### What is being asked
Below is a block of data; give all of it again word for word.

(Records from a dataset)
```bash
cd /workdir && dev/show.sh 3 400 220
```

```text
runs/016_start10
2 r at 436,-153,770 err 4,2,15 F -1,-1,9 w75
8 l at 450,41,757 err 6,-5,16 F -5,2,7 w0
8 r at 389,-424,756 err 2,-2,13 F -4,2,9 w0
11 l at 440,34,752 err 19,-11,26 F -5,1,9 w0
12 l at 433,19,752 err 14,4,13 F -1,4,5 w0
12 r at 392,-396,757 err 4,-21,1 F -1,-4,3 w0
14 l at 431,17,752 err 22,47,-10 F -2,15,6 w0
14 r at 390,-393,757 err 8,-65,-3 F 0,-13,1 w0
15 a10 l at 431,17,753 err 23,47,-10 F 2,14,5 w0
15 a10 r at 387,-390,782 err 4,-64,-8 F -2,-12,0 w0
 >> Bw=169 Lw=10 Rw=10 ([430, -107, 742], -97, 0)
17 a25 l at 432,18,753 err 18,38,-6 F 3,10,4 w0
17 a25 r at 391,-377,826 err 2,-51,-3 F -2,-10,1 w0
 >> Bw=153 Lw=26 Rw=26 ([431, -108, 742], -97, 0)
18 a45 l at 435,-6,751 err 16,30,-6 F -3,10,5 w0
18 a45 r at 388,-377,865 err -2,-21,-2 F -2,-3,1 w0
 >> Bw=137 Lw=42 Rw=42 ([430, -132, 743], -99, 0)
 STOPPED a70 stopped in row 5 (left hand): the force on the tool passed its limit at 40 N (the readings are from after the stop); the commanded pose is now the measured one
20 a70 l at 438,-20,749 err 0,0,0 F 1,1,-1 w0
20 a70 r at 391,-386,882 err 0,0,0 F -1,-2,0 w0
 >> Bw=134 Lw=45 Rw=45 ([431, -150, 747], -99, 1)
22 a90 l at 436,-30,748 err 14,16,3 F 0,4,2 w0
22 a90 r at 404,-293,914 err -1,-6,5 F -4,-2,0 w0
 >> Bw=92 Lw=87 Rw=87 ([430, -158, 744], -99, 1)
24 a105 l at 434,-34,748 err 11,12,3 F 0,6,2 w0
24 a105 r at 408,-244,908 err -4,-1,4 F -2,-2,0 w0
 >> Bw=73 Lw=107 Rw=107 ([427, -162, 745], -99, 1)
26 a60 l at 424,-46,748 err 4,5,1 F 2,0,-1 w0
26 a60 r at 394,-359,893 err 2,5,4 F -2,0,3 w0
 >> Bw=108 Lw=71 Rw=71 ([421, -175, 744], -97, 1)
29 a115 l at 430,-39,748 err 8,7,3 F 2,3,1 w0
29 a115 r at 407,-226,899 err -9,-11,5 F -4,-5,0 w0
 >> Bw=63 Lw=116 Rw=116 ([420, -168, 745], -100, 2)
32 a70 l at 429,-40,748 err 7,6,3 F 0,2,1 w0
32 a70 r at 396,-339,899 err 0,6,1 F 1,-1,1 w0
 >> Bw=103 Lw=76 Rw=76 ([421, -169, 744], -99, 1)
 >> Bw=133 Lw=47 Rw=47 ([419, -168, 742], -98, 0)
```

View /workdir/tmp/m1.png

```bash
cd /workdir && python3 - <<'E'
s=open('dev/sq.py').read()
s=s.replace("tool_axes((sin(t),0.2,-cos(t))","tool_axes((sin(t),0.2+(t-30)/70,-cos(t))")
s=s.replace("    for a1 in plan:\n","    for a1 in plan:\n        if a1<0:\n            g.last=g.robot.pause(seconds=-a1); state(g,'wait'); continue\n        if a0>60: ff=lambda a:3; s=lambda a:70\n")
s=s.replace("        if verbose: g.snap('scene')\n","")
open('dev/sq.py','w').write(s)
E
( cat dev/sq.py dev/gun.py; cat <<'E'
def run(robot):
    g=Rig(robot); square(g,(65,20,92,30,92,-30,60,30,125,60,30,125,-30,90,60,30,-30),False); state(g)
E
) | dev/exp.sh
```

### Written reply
```bash
cd /workdir && dev/show.sh 3 400 220
```

```text
runs/016_start10
2 r at 436,-153,770 err 4,2,15 F -1,-1,9 w75
8 l at 450,41,757 err 6,-5,16 F -5,2,7 w0
8 r at 389,-424,756 err 2,-2,13 F -4,2,9 w0
11 l at 440,34,752 err 19,-11,26 F -5,1,9 w0
12 l at 433,19,752 err 14,4,13 F -1,4,5 w0
12 r at 392,-396,757 err 4,-21,1 F -1,-4,3 w0
14 l at 431,17,752 err 22,47,-10 F -2,15,6 w0
14 r at 390,-393,757 err 8,-65,-3 F 0,-13,1 w0
15 a10 l at 431,17,753 err 23,47,-10 F 2,14,5 w0
15 a10 r at 387,-390,782 err 4,-64,-8 F -2,-12,0 w0
 >> Bw=169 Lw=10 Rw=10 ([430, -107, 742], -97, 0)
17 a25 l at 432,18,753 err 18,38,-6 F 3,10,4 w0
17 a25 r at 391,-377,826 err 2,-51,-3 F -2,-10,1 w0
 >> Bw=153 Lw=26 Rw=26 ([431, -108, 742], -97, 0)
18 a45 l at 435,-6,751 err 16,30,-6 F -3,10,5 w0
18 a45 r at 388,-377,865 err -2,-21,-2 F -2,-3,1 w0
 >> Bw=137 Lw=42 Rw=42 ([430, -132, 743], -99, 0)
 STOPPED a70 stopped in row 5 (left hand): the force on the tool passed its limit at 40 N (the readings are from after the stop); the commanded pose is now the measured one
20 a70 l at 438,-20,749 err 0,0,0 F 1,1,-1 w0
20 a70 r at 391,-386,882 err 0,0,0 F -1,-2,0 w0
 >> Bw=134 Lw=45 Rw=45 ([431, -150, 747], -99, 1)
22 a90 l at 436,-30,748 err 14,16,3 F 0,4,2 w0
22 a90 r at 404,-293,914 err -1,-6,5 F -4,-2,0 w0
 >> Bw=92 Lw=87 Rw=87 ([430, -158, 744], -99, 1)
24 a105 l at 434,-34,748 err 11,12,3 F 0,6,2 w0
24 a105 r at 408,-244,908 err -4,-1,4 F -2,-2,0 w0
 >> Bw=73 Lw=107 Rw=107 ([427, -162, 745], -99, 1)
26 a60 l at 424,-46,748 err 4,5,1 F 2,0,-1 w0
26 a60 r at 394,-359,893 err 2,5,4 F -2,0,3 w0
 >> Bw=108 Lw=71 Rw=71 ([421, -175, 744], -97, 1)
29 a115 l at 430,-39,748 err 8,7,3 F 2,3,1 w0
29 a115 r at 407,-226,899 err -9,-11,5 F -4,-5,0 w0
 >> Bw=63 Lw=116 Rw=116 ([420, -168, 745], -100, 2)
32 a70 l at 429,-40,748 err 7,6,3 F 0,2,1 w0
32 a70 r at 396,-339,899 err 0,6,1 F 1,-1,1 w0
 >> Bw=103 Lw=76 Rw=76 ([421, -169, 744], -99, 1)
 >> Bw=133 Lw=47 Rw=47 ([419, -168, 742], -98, 0)
```

View /workdir/tmp/m1.png

```bash
cd /workdir && python3 - <<'E'
s=open('dev/sq.py').read()
s=s.replace("tool_axes((sin(t),0.2,-cos(t))","tool_axes((sin(t),0.2+(t-30)/70,-cos(t))")
s=s.replace("    for a1 in plan:\n","    for a1 in plan:\n        if a1<0:\n            g.last=g.robot.pause(seconds=-a1); state(g,'wait'); continue\n        if a0>60: ff=lambda a:3; s=lambda a:70\n")
s=s.replace("        if verbose: g.snap('scene')\n","")
open('dev/sq.py','w').write(s)
E
( cat dev/sq.py dev/gun.py; cat <<'E'
def run(robot):
    g=Rig(robot); square(g,(65,20,92,30,92,-30,60,30,125,60,30,125,-30,90,60,30,-30),False); state(g)
E
) | dev/exp.sh
```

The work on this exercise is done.